Perkembangan Fisik Remaja
Menurut Imran (1998) masa remaja diawali dengan masa pubertas, yaitu
masa terjadinya perubahan-perubahan fisik (meliputi penampilan fisik seperti
bentuk tubuh dan proporsi tubuh) dan fungsi fisiologis (kematangan organ-organ
seksual). Perubahan fisik yang terjadi pada masa pubertas ini merupakan
peristiwa yang paling penting, berlangsung cepat, drastis, tidak beraturan dan
terjadi pada sisitem reproduksi. Hormon-hormon mulai diproduksi dan
mempengaruhi organ reproduksi untuk memulai siklus reproduksi serta mempengaruhi
terjadinya perubahan tubuh. Perubahan tubuh ini disertai dengan perkembangan
bertahap dari karakteristik seksual primer dan karakteristik seksual sekunder.

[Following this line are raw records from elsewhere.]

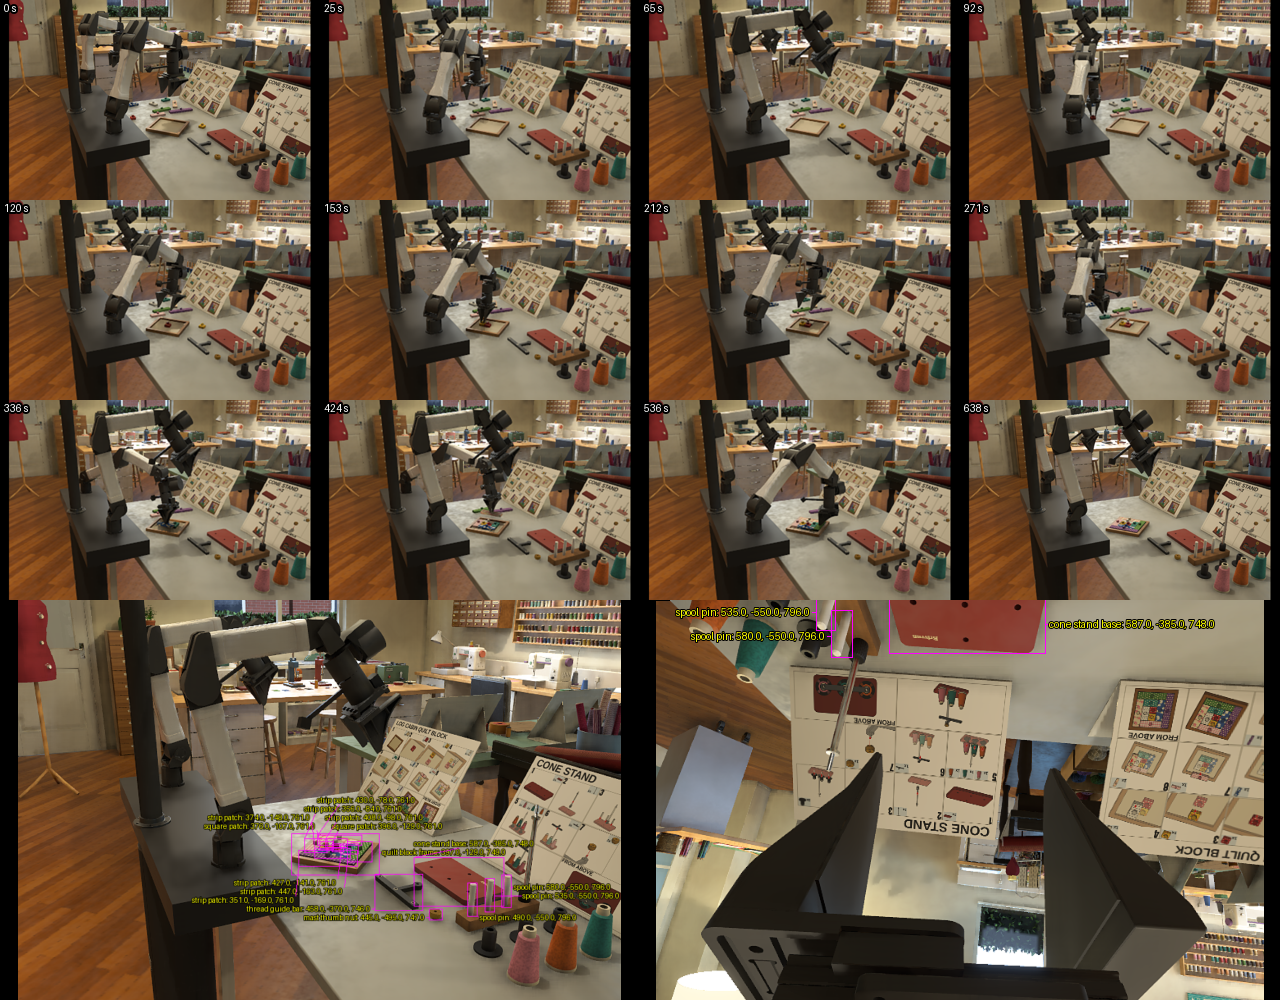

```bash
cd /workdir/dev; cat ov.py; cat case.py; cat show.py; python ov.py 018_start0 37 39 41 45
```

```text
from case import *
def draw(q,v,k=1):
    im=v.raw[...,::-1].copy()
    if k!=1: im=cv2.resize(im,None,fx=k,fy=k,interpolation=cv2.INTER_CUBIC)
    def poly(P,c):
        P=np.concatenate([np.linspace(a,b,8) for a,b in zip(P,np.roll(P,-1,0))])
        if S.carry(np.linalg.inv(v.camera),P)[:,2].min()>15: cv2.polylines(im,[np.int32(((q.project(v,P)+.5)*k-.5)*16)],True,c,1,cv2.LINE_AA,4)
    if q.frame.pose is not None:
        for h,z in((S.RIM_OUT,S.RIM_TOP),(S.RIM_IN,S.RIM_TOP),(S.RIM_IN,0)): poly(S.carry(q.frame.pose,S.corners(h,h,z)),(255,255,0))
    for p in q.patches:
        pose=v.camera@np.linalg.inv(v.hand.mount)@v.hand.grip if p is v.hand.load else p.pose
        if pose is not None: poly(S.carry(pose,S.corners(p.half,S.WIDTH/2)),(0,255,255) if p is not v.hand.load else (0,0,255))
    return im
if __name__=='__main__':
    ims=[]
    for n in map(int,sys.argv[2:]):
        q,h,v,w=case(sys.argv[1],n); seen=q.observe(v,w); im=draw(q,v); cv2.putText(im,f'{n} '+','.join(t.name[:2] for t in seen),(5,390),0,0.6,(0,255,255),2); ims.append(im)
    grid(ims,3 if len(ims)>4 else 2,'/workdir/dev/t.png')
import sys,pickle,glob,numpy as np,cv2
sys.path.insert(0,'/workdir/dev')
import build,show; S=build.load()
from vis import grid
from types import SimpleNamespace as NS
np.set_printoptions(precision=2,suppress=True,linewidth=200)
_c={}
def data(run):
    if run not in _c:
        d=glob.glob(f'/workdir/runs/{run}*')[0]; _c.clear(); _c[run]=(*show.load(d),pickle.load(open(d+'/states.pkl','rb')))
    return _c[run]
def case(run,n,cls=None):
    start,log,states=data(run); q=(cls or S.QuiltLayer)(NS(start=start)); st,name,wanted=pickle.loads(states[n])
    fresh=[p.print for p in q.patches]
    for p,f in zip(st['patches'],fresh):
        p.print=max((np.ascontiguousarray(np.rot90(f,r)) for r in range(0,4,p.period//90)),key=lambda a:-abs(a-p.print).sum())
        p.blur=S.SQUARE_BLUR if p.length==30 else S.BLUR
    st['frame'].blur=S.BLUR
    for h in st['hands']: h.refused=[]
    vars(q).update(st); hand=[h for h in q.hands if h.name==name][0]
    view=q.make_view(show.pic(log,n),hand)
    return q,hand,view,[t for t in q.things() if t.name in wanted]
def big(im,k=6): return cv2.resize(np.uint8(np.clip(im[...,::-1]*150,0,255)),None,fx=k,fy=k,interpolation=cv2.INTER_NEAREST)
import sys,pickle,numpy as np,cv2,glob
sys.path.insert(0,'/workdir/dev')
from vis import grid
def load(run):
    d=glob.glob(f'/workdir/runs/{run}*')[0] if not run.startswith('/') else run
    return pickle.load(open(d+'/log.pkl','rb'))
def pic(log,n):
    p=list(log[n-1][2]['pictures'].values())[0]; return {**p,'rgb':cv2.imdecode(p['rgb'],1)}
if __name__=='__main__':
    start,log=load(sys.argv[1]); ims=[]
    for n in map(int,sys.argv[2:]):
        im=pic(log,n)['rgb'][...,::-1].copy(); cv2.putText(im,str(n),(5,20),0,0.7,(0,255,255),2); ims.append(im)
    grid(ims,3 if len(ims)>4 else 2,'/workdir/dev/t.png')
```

Karakteristik seksual primer mencakup perkembangan organ-organ reproduksi,
sedangkan karakteristik seksual sekunder mencakup perubahan dalam bentuk tubuh
sesuai dengan jenis kelamin misalnya, pada remaja putri ditandai dengan
menarche (menstruasi pertama), tumbuhnya rambut-rambut pubis, pembesaran buah
dada, pinggul, sedangkan pada remaja putra mengalami pollutio (mimpi basah
pertama), pembesaran suara, tumbuh rambut-rambut pubis, tumbuh rambut pada
bagian tertentu seperti di dada, di kaki, kumis dan sebagainya.
Menurut Mussen dkk., (1979) sekitar dua tahun pertumbuhan berat dan
tinggi badan mengikuti perkembangan kematangan seksual remaja. Anak remaja
putri mulai mengalami pertumbuhan tubuh pada usia rata-rata 8-9 tahun, dan
mengalami menarche rata-rata
pada usia 12 tahun. Pada anak remaja putra mulai menunjukan perubahan tubuh
pada usia sekitar 10-11 tahun, sedangkan perubahan suara terjadi pada usia 13
tahun (Katchadurian, 1989). Penyebab terjadi makin awalnya tanda-tanda
pertumbuhan ini diperkirakan karena faktor gizi yang semakin baik, rangsangan
dari lingkungan, iklim, dan faktor sosio-ekonomi (Sarwono, dalam JEN, 1998).
Pada masa pubertas, hormon-hormon yang mulai berfungsi selain
menyebabkan perubahan fisik/tubuh juga mempengaruhi dorongan seks remaja.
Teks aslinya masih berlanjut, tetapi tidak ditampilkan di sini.